God wants to break the chains of our inability to see every human being as a beloved sibling and as divinely blessed.
And God wants to break the same chains as this man had, mental illness that binds so many today who deal with anxiety, depression, and other mental diseases that just seem to embed ever deeper.
You don’t have to be naked and living in caves to need the healing grace of God in Christ breaking you free. Everyone has chains to be broken, freedom and new life to find.
But Christ doesn’t seem to act as immediately anymore.
This man suffered for a long time, but the moment he met Christ, he found healing and wholeness.
That doesn’t happen in our day, not that rapidly, not that noticeably. Our inner chains can bind us for years. Our society seems to be taking five steps back for every one forward. Those celebrating the emancipation of Juneteenth today see ever stronger chains of racism and oppression binding God’s children and our society. All these chains that bind seem to be stronger than God can handle.
But look from a different perspective. Look back on your life. Can you see a thread of God’s healing hand over time? Where were you a year ago, or ten? Can you see that God has been at work breaking some of those chains already?
And in this world, we can look at the pain and suffering we see repeatedly and despair that anything is happening. But we can also look for signs that chains are being broken and life from God is emerging. There are signs of hope today, if only we can look for them, and tell each other when we see them.
And Paul’s witness is that, while we’re being freed, we’re already clean and clothed.
Paul’s Galatians were in a lot of difficulty. Deep division between Jewish and Gentile Christians caused a lot of stress and emotional anguish, even to Paul.
But Paul didn’t say “one day you’ll be one in Christ.” He said, “all of you are one in Christ Jesus. These things that seem to divide you, ethnicity, gender, class, privilege, these are not your deepest truth. You are one.”
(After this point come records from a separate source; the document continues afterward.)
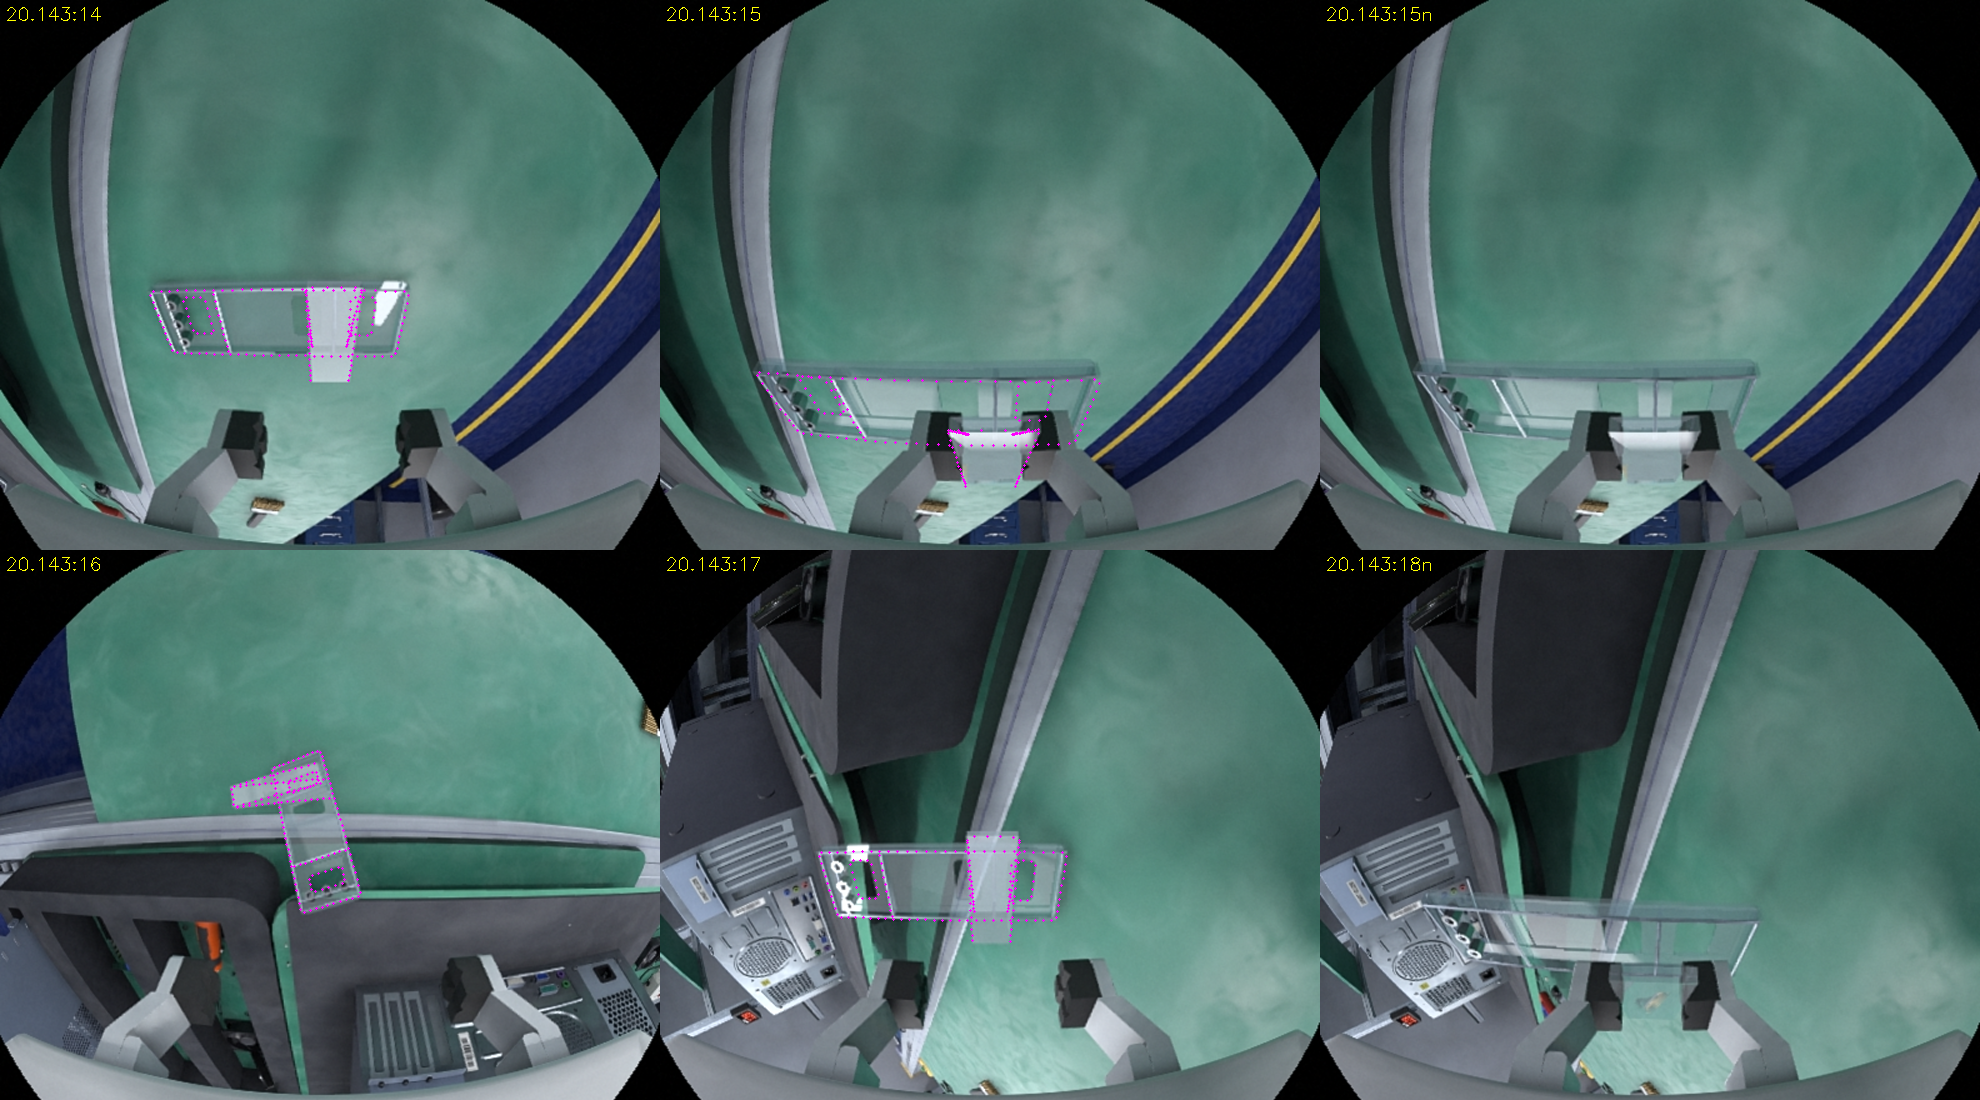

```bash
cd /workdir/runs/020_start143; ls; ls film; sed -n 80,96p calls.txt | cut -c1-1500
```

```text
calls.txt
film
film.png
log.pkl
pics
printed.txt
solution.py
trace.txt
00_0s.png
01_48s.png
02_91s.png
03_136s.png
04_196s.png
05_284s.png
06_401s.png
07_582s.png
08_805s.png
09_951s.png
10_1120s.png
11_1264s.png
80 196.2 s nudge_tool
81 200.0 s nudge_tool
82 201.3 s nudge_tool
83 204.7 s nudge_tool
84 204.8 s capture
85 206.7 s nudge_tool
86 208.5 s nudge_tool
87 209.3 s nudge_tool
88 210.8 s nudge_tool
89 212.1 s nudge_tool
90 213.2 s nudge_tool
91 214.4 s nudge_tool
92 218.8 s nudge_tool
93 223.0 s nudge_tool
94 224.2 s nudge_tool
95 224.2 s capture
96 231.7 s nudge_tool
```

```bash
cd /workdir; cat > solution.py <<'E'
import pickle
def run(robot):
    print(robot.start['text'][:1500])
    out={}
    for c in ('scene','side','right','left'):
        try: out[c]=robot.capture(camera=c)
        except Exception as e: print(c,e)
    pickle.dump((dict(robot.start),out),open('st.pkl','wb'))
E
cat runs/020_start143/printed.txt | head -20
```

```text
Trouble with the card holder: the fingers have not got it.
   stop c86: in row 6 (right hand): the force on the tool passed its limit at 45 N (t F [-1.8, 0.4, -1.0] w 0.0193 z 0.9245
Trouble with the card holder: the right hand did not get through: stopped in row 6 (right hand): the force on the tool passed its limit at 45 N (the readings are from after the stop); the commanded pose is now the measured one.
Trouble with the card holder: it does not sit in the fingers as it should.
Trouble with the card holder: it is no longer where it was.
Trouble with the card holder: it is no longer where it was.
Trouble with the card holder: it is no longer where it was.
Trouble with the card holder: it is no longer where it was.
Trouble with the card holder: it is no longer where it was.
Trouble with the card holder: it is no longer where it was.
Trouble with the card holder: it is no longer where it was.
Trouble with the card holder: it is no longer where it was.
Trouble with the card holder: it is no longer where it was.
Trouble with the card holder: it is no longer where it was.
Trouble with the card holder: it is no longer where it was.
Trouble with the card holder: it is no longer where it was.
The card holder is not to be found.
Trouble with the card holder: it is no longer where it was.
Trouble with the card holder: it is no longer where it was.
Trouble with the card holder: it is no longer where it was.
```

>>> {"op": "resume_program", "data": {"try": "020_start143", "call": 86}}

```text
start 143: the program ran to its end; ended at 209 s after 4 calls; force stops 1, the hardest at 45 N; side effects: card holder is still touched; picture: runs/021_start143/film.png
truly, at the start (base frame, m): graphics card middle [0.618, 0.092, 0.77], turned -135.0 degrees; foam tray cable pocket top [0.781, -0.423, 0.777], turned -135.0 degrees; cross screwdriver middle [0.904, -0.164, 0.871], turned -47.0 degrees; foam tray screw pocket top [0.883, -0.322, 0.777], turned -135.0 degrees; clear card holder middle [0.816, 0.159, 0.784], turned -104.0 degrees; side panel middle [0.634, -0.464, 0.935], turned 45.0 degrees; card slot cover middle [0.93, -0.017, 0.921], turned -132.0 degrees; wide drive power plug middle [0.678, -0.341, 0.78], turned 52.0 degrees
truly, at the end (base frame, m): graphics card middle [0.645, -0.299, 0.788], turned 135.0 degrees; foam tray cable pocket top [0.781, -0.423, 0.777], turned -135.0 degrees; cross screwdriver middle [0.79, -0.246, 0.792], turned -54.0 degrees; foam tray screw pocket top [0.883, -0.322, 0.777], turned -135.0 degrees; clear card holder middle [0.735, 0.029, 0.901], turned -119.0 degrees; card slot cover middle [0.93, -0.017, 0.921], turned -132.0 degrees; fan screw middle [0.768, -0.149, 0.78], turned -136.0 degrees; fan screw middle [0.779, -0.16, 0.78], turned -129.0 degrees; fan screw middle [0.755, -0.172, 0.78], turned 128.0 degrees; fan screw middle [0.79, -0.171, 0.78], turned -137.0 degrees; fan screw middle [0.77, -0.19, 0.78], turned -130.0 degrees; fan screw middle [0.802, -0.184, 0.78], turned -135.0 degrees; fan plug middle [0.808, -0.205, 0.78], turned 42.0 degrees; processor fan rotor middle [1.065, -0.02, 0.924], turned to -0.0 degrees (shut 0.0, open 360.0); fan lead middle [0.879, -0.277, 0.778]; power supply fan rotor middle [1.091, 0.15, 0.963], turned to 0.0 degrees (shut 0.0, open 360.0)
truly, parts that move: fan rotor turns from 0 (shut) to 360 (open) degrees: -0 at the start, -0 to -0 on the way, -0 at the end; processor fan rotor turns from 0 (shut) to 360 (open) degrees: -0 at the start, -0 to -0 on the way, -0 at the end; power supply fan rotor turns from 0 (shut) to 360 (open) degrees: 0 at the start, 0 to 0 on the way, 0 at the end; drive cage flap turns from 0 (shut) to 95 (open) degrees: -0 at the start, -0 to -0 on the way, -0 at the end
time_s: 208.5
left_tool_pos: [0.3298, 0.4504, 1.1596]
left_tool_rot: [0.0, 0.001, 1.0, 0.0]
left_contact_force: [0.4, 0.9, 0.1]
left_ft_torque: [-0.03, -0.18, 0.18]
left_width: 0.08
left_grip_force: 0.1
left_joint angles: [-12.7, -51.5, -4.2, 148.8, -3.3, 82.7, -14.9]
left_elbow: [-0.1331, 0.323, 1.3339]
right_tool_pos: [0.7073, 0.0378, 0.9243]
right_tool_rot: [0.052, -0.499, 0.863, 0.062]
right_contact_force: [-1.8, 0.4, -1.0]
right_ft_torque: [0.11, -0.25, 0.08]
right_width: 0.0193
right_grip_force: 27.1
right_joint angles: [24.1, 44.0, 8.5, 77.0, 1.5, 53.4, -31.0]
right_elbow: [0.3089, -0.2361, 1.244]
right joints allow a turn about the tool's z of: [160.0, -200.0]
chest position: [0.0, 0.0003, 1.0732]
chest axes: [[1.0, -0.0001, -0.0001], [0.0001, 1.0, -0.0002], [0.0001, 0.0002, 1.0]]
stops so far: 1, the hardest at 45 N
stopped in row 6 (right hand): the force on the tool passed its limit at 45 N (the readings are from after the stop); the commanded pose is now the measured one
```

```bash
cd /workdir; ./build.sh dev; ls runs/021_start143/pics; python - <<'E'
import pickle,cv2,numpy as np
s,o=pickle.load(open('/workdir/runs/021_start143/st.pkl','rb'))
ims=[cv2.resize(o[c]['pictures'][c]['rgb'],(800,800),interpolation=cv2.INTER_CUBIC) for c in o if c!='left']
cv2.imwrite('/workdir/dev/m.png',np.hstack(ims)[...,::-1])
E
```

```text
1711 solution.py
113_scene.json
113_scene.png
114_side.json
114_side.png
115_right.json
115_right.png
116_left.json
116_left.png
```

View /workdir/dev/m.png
Jesus crossed the sea and clothed a foreigner, a non-Jew, with the same healing he offered Jewish people. Paul created communities of multiple cultures and backgrounds, proclaiming their oneness in Christ. That’s the clothing that you already have. You, and I, and all the baptized, and Oren today, are already clean and clothed as God’s beloved children, our true identity, even while we are being freed. And God’s reign in Christ is for all God’s children, regardless of what they do or don’t believe. God sees no boundaries of any kind to reaching people and freeing them. God’s love in Christ declares all clean, clothed with love and mercy and wholeness.
If you do start to see this, experience this, what can you do?
This man, freed, washed, clothed, wants to go along with Jesus on the road and be with the one who saved his life. But Jesus says not everyone is sent away to serve God. He’s told to go home, free, and clean, and clothed, and do one thing: declare how much God has done for him.
For most of us, most of you, that’s our call, too. Return to your home, your life, and tell someone how much God has done for you and the world. So they can hope. So they themselves can start seeing chains breaking. And so all can live in the joy of being clothed in God’s mercy, and one with each other as beloved children of God.